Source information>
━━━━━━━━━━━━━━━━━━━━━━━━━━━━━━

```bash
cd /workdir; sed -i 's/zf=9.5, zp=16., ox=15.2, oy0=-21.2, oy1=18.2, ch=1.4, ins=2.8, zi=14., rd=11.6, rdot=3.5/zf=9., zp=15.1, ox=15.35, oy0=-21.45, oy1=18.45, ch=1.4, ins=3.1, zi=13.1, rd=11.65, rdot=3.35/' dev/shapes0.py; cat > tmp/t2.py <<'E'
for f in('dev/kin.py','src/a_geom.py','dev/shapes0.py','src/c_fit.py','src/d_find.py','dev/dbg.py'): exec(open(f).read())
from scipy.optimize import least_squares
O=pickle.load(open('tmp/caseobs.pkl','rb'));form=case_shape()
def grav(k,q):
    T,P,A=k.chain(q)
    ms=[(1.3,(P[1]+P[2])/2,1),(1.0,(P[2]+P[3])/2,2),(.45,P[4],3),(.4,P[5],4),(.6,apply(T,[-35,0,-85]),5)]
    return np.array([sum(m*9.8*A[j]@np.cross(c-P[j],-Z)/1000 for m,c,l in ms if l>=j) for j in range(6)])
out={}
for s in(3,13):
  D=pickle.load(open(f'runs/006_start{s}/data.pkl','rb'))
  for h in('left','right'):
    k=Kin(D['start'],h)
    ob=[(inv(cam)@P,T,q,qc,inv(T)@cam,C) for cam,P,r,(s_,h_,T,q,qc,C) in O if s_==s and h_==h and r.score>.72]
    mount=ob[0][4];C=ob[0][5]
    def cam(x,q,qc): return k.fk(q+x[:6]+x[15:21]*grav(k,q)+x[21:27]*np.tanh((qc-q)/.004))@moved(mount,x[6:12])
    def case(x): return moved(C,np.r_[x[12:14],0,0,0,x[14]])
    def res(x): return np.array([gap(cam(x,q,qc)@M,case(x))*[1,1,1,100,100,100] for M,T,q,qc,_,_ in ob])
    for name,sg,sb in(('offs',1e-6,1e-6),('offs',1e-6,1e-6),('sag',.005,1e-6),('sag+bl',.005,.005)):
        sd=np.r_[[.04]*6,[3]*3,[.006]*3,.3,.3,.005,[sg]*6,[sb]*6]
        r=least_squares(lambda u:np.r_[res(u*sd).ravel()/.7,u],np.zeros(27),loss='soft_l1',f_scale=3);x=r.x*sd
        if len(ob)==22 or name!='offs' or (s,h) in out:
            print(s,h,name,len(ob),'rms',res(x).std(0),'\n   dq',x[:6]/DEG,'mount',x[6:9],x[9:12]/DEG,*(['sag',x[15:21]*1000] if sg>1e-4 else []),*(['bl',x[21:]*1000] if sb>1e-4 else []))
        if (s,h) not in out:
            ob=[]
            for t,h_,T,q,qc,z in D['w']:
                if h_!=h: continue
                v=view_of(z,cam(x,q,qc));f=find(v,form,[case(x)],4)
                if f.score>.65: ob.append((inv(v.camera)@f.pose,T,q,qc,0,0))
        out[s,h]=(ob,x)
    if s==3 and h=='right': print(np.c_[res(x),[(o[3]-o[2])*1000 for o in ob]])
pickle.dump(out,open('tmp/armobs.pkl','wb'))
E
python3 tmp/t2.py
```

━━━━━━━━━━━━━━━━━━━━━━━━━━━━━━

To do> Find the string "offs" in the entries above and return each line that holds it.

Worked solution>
    for name,sg,sb in(('offs',1e-6,1e-6),('offs',1e-6,1e-6),('sag',.005,1e-6),('sag+bl',.005,.005)):
        if len(ob)==22 or name!='offs' or (s,h) in out:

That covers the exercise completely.